Tuesday, May 5, 2009

Nortel: Good Speculative Stock, Why Do Governments Invest in Auto Companies Instead?

There was an excellent letter by James Craig to the Ottawa Citizen last weekend "McGuinty fiddles with GM while Nortel's fire sale burns". Mr. Craig is a former President of the Broadband division at Nortel. He argues that while the governments are so intent in saving the car industry, it does nothing to keep Nortel and all its benefits to Canada. While his main target is the Ontario government, the same argument applies to the Federal governent which has apparently now acquired a stake in Chrysler, a company that may still well soon be cease to exist given the illegality of the proposed deals to save it.

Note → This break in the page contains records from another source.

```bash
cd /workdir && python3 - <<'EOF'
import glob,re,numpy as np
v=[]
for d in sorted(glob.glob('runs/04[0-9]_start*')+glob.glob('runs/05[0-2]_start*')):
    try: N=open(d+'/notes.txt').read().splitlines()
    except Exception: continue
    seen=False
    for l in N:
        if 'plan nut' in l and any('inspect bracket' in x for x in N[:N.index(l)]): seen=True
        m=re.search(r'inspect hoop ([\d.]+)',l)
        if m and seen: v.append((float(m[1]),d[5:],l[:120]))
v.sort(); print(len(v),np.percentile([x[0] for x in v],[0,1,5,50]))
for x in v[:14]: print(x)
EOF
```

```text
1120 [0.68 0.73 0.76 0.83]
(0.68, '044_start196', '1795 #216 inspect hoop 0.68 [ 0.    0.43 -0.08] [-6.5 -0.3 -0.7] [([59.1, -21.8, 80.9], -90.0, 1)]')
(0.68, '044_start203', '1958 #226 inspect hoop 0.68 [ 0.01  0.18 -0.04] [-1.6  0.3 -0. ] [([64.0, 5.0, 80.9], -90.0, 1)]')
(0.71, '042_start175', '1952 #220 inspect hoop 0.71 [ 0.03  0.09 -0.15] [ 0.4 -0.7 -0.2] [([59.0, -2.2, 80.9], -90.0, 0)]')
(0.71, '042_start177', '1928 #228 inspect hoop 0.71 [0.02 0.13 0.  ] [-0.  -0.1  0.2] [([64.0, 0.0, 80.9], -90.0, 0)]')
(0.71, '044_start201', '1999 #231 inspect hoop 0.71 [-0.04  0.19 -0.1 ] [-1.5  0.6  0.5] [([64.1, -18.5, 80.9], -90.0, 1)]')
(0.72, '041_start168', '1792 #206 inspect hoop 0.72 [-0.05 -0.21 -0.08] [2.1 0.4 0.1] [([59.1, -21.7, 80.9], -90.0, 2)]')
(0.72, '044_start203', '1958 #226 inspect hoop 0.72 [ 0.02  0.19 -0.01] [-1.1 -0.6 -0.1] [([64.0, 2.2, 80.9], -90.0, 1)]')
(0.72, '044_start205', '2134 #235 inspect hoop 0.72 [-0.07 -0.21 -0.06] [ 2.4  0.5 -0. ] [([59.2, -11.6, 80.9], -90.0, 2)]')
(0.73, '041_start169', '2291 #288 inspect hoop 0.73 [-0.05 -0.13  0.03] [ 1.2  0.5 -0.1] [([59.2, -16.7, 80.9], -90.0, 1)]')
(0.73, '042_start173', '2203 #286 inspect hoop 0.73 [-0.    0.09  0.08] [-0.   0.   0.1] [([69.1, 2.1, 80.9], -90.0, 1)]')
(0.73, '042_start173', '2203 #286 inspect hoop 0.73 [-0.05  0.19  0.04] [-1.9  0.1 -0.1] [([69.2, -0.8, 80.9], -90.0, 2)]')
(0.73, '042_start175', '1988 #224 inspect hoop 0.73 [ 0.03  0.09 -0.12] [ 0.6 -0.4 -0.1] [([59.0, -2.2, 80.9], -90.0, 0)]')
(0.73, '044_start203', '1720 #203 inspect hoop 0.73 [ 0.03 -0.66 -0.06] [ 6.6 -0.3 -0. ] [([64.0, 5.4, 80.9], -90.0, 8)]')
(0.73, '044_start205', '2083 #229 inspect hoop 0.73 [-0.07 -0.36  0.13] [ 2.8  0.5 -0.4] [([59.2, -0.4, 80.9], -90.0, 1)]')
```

At this point the number of employees that remain with Nortel is comparable with those of GM in Canada, and both companies generate other employment and business through suppliers and 3rd parties, but this is not the only important factor. Sure, management made many mistakes. The fact is however, that Nortel spawned the launch on thousands of high-tech companies in Canada, generating in turn many thousands of employees, and taxes. Equally important, Nortel made Canada achieve countless advancements in technology. This is all about to end and is something that will be extremely difficult to be replaced or repeated.

From a speculative point of view, Nortel's divisions will be sold at any moment now. Some of these divisions will fetch a large sum of money. The price of the stock will likely pop on the news. At $0.23, it is a good (unfortunately) speculative stock.

"J. A. Craig, a former senior Nortel executive, writes that Premier Dalton McGuinty should consider an equity stake in Nortel to help save the Canadian company.
Photograph by: Pat McGrath, The Ottawa Citizen, The Ottawa Citizen
Re: End game at Nortel, April 29.
Jim Bagnall's excellent exposé of the Silence of the (political) Lambs during this death spiral of Nortel, is all the more irritating considering the support that is being thrown at General Motors, which, like Nortel, is suffering from a "self-inflicted" wound.
Nortel's wound is the incompetence of the executive management, not the world class technology the Ottawa R&D teams continue to deliver. At least Nortel has a leading edge portfolio and brand name recognized worldwide, for decades, as being competitive with the best.
General Motors for years peddled an uncompetitive portfolio in North America alone and sported unenlightened management. Nortel is a Canadian company; GM Canada is a subsidiary of a U.S. corporation. Nortel's jobs are high tech; GM's are assembly line. High tech is a growth industry in the information age; automotive is not. High tech is green technology; automotive is not.
Winning for Canada is not about size, but about punching above your weight in market share, world wide, niche by niche. Nortel pioneered this and RIM has followed suit. The lab talent and industry savvy management, without the 'Z Factor' can do this again.
Yet Premier Dalton McGuinty "suggests" that Ontario would take an equity stake in GM Canada? How? It is not traded.
What then is wrong with an equity stake in Nortel, Dalton, which is traded and could be saved as a Canadian entity, with a little bit of provincial interest and encouragement? What say you, Dalton -- what about some equality here?
The knackers yard for Nortel condemns a generation of talented graduate engineers in your backyard to vote with their feet and leave for greener pastures elsewhere; I guess they are knackered too.
After all, that is what the Silence of the Lambs is all about, isn't it?
J.A. Craig,
Former president
Nortel Broadband"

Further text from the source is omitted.